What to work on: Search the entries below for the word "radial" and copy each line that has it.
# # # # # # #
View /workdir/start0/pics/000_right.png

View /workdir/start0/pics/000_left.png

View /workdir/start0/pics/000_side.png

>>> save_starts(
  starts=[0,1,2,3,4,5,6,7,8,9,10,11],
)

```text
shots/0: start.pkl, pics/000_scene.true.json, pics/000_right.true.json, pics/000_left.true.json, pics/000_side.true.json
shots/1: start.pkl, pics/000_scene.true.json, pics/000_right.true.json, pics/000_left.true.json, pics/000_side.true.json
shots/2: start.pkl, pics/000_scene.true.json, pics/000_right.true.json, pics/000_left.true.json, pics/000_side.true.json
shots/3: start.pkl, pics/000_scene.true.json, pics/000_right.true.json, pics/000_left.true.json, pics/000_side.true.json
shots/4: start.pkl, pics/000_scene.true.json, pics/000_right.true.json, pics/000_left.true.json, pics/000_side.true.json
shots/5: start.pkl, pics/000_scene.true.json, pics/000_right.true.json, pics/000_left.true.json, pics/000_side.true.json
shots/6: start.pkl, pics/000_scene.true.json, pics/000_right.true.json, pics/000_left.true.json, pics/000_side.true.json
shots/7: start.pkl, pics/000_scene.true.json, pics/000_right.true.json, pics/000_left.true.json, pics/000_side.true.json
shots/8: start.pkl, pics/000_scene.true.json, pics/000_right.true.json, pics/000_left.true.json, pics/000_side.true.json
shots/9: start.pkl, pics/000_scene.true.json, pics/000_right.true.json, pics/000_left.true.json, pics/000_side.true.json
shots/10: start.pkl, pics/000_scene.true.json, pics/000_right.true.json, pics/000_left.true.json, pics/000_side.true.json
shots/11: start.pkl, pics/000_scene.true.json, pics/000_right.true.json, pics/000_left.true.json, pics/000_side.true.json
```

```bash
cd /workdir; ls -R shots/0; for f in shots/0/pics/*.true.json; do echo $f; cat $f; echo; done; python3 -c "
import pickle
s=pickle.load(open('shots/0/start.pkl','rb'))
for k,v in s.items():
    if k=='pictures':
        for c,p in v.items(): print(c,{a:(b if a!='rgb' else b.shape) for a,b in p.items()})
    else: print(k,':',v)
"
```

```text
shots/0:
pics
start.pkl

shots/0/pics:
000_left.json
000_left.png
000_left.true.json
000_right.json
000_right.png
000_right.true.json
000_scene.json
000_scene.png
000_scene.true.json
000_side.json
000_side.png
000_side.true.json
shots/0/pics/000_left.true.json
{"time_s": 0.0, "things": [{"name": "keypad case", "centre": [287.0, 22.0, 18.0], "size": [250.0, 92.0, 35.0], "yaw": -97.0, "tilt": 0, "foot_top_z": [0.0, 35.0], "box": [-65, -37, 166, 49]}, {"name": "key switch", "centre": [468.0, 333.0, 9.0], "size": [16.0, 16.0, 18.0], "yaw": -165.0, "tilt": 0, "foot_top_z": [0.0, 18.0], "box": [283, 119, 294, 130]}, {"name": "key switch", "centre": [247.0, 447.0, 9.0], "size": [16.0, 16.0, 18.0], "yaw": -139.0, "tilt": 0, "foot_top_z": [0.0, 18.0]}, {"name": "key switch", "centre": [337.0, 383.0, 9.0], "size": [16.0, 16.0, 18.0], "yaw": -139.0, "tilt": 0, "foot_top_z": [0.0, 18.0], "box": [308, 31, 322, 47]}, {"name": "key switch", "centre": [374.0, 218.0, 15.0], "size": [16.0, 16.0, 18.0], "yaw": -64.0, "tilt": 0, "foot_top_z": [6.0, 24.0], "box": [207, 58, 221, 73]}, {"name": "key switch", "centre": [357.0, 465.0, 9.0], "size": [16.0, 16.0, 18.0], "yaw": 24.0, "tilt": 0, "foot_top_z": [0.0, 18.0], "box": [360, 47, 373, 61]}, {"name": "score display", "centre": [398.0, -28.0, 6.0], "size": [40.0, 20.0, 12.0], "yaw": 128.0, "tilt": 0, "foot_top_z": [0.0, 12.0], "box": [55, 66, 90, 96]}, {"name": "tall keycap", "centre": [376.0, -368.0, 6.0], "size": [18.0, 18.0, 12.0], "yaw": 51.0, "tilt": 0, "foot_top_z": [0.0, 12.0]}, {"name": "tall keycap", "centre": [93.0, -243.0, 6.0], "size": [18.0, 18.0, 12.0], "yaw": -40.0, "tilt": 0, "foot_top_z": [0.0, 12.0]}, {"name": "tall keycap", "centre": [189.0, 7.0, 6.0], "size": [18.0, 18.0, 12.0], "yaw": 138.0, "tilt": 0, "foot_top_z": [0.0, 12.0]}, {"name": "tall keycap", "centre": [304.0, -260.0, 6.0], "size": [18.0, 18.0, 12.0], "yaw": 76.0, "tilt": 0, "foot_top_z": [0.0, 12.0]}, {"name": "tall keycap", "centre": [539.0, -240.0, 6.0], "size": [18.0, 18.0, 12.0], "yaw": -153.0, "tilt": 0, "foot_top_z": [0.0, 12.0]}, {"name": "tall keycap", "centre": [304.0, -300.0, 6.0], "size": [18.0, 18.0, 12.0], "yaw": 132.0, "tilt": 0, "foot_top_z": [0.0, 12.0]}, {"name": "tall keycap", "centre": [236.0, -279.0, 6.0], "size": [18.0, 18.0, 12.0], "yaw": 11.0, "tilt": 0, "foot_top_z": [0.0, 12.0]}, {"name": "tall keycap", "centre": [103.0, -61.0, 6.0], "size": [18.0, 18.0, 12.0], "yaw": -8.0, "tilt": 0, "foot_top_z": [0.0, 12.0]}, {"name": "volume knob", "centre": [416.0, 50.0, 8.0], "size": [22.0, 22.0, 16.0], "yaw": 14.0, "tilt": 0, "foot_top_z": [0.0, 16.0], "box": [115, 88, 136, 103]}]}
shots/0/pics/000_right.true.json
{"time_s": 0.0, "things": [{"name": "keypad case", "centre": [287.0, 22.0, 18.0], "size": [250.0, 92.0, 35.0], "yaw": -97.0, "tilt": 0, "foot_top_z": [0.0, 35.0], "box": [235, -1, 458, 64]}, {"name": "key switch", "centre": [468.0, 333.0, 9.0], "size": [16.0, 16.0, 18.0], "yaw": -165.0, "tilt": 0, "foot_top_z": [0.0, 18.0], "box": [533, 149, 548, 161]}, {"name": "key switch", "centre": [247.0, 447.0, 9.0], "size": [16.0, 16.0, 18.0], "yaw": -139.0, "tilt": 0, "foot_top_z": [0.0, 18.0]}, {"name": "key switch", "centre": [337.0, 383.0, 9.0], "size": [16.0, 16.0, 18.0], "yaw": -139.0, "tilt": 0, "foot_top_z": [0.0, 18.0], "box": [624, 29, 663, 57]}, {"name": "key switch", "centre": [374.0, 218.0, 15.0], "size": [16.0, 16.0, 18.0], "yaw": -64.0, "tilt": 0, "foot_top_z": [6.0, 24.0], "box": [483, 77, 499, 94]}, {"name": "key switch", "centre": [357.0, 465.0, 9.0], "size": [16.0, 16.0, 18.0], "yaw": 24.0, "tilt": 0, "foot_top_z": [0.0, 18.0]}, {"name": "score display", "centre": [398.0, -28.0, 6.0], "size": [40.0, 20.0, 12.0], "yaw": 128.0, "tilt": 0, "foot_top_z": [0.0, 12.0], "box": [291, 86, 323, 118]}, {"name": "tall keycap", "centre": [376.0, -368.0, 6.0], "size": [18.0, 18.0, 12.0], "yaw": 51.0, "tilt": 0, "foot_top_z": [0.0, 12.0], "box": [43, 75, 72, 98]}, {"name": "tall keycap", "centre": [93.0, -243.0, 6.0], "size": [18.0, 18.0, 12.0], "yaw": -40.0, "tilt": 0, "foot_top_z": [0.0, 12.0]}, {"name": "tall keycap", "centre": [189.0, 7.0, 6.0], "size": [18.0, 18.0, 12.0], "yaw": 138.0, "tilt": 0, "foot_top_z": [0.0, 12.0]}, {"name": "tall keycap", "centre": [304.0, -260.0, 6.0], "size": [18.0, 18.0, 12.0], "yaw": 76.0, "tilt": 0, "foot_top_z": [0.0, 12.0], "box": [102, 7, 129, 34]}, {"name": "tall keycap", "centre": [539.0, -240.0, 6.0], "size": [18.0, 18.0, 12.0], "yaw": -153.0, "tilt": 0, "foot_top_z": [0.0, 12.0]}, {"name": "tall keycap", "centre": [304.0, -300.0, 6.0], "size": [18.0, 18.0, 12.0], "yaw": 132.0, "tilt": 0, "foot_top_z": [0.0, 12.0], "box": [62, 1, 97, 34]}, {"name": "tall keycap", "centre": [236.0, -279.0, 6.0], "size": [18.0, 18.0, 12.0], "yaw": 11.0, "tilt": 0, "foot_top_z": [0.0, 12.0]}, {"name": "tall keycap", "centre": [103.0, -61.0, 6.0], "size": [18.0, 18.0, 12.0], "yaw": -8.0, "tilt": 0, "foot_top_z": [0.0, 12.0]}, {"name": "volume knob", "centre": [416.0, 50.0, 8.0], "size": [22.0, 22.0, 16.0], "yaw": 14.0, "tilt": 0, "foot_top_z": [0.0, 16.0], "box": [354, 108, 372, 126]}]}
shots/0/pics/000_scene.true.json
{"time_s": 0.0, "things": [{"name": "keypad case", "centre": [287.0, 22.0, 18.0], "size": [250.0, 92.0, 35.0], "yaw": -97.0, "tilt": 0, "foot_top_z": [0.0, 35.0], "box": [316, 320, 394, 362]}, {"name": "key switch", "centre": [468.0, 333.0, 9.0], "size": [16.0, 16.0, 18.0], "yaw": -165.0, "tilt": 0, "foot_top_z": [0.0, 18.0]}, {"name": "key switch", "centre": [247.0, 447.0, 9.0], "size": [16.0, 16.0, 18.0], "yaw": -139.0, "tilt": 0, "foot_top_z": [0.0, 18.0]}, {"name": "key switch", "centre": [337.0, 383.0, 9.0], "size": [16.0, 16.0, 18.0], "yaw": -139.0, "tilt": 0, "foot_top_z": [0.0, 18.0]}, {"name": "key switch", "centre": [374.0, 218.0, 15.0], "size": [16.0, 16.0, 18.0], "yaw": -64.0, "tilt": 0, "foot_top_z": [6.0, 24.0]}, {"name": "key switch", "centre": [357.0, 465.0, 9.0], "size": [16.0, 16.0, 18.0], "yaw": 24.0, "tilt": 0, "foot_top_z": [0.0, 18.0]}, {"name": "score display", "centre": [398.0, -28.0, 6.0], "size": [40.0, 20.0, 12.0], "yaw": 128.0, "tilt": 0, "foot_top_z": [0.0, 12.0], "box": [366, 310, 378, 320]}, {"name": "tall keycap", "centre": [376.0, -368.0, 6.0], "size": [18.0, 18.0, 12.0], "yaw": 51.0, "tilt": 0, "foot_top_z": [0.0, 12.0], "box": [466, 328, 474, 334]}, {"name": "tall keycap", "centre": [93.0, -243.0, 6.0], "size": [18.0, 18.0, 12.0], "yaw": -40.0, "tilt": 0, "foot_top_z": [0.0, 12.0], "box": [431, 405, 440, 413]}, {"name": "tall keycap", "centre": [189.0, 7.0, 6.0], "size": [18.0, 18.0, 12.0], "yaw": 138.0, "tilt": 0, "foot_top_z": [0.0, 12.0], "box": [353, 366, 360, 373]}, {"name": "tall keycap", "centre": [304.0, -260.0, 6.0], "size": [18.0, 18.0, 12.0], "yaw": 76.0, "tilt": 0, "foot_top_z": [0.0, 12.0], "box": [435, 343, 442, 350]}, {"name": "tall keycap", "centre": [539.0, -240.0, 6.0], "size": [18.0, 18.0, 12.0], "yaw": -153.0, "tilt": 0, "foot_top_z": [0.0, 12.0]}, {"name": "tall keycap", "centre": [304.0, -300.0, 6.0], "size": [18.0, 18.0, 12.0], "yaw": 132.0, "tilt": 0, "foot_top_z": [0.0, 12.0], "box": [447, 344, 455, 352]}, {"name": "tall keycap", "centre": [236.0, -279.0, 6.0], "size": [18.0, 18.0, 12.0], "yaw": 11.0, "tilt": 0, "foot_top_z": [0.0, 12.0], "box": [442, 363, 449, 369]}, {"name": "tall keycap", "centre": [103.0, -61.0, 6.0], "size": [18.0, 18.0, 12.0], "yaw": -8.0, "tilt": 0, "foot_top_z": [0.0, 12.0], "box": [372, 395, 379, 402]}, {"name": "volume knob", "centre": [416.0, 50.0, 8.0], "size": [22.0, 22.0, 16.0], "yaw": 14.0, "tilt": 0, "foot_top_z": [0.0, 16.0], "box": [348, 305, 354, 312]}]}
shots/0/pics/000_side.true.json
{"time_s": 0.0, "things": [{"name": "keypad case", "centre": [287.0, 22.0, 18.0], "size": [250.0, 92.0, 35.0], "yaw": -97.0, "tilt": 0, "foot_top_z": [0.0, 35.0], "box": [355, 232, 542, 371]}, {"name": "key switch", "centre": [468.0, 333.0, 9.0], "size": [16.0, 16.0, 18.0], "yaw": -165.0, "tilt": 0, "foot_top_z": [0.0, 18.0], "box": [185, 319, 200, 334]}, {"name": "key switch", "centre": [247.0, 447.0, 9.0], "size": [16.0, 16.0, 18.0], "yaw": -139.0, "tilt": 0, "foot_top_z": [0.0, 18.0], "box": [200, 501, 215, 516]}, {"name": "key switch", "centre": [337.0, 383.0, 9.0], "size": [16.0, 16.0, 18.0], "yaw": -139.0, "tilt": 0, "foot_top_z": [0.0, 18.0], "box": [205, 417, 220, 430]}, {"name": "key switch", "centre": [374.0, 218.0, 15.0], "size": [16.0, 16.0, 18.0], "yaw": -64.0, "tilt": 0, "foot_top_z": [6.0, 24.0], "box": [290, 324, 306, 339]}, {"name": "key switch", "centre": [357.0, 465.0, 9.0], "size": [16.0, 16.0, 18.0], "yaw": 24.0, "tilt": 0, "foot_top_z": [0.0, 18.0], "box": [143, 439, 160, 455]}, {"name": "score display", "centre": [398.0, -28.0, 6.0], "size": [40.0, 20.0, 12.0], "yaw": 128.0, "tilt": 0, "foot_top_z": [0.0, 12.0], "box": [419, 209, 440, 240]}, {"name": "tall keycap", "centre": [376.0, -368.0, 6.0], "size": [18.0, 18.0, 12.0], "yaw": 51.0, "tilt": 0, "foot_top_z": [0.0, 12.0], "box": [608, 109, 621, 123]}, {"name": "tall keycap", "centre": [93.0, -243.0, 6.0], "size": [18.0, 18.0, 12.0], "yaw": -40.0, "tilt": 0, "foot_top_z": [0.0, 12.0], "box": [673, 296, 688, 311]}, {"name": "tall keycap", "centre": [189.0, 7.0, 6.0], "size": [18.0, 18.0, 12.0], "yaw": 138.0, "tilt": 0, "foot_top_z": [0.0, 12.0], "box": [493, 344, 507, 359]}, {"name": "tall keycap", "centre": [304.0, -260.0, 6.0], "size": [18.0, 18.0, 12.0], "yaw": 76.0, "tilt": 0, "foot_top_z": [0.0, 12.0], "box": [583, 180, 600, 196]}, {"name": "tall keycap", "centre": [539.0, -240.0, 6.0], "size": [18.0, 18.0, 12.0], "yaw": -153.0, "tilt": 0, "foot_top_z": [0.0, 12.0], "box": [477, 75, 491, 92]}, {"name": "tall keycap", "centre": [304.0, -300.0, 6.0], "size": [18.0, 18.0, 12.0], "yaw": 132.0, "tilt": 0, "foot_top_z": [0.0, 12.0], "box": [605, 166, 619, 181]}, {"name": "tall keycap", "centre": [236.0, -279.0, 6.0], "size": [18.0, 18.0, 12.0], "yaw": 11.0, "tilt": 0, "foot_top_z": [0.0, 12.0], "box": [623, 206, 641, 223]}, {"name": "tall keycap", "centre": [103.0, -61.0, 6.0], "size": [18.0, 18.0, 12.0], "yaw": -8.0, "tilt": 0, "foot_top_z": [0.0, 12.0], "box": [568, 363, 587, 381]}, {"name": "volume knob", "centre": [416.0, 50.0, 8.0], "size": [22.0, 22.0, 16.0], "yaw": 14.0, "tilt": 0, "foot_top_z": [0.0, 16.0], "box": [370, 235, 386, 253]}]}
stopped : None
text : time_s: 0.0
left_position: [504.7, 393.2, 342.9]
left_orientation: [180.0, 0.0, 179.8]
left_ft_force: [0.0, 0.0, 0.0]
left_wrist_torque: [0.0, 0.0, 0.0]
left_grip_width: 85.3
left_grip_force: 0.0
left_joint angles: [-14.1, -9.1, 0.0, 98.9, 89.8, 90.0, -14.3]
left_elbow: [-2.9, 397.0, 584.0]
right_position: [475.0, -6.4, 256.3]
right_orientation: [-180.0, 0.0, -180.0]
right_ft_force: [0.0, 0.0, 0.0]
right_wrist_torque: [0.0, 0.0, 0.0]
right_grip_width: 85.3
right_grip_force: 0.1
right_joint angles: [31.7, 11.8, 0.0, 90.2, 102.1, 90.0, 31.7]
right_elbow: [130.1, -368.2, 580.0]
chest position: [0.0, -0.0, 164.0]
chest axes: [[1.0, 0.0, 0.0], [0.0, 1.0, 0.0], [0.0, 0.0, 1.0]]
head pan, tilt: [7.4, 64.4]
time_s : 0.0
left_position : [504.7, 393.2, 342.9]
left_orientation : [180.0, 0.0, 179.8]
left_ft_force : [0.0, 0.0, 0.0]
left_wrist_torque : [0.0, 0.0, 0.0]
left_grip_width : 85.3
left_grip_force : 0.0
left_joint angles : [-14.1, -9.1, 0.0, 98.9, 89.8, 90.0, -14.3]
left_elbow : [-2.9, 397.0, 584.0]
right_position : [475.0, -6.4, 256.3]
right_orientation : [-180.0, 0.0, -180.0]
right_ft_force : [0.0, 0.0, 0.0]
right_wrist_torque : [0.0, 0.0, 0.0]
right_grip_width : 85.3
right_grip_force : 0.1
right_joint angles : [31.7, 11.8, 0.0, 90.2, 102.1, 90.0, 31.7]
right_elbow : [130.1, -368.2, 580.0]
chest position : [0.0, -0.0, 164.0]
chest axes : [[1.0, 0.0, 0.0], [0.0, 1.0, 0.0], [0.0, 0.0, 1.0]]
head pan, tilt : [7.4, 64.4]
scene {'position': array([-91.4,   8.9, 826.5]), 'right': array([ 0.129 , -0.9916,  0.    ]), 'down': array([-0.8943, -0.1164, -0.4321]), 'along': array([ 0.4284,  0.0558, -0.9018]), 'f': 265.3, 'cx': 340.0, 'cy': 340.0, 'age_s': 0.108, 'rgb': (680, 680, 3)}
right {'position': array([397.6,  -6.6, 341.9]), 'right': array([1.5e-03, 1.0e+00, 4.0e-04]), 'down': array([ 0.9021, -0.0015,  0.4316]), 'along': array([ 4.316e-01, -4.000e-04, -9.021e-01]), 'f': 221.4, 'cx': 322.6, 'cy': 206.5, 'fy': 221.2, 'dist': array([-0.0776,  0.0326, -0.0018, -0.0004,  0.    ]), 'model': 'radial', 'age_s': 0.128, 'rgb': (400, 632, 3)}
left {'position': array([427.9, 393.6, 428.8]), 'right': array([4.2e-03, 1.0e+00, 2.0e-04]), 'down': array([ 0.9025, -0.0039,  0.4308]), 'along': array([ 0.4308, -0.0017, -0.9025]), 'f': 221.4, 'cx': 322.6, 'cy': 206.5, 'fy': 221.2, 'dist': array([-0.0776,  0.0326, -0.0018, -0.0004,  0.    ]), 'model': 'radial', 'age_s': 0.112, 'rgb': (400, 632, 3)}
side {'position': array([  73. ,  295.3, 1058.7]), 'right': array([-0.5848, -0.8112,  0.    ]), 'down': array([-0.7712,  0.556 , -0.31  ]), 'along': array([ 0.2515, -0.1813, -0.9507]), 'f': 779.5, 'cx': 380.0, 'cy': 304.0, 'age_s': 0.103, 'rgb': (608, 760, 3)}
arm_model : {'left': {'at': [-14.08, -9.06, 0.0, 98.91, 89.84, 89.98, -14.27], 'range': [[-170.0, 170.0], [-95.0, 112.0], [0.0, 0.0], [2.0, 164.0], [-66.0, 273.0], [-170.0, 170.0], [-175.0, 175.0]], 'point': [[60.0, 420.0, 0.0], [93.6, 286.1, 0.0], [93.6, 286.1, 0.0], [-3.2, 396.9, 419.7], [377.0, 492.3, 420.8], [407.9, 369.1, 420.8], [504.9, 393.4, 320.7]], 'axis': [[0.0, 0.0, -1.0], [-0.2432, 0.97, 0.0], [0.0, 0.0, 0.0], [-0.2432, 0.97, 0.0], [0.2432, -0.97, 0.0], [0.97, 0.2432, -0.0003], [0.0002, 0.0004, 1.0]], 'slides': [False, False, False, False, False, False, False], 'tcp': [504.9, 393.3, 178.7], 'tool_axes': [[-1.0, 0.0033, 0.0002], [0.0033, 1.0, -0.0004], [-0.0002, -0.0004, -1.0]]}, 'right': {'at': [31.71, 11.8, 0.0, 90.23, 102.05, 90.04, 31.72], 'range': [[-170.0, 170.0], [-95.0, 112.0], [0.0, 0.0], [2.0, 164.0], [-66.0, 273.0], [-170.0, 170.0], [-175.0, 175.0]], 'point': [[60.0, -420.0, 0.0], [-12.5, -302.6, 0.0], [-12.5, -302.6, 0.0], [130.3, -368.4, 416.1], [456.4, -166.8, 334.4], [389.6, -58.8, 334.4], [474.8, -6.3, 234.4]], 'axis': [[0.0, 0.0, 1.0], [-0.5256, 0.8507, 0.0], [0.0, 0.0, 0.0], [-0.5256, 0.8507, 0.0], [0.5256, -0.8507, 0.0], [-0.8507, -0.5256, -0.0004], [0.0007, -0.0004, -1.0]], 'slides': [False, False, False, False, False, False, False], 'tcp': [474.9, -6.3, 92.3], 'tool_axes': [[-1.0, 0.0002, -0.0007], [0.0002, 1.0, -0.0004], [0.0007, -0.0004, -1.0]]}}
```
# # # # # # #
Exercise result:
right {'position': array([397.6,  -6.6, 341.9]), 'right': array([1.5e-03, 1.0e+00, 4.0e-04]), 'down': array([ 0.9021, -0.0015,  0.4316]), 'along': array([ 4.316e-01, -4.000e-04, -9.021e-01]), 'f': 221.4, 'cx': 322.6, 'cy': 206.5, 'fy': 221.2, 'dist': array([-0.0776,  0.0326, -0.0018, -0.0004,  0.    ]), 'model': 'radial', 'age_s': 0.128, 'rgb': (400, 632, 3)}
left {'position': array([427.9, 393.6, 428.8]), 'right': array([4.2e-03, 1.0e+00, 2.0e-04]), 'down': array([ 0.9025, -0.0039,  0.4308]), 'along': array([ 0.4308, -0.0017, -0.9025]), 'f': 221.4, 'cx': 322.6, 'cy': 206.5, 'fy': 221.2, 'dist': array([-0.0776,  0.0326, -0.0018, -0.0004,  0.    ]), 'model': 'radial', 'age_s': 0.112, 'rgb': (400, 632, 3)}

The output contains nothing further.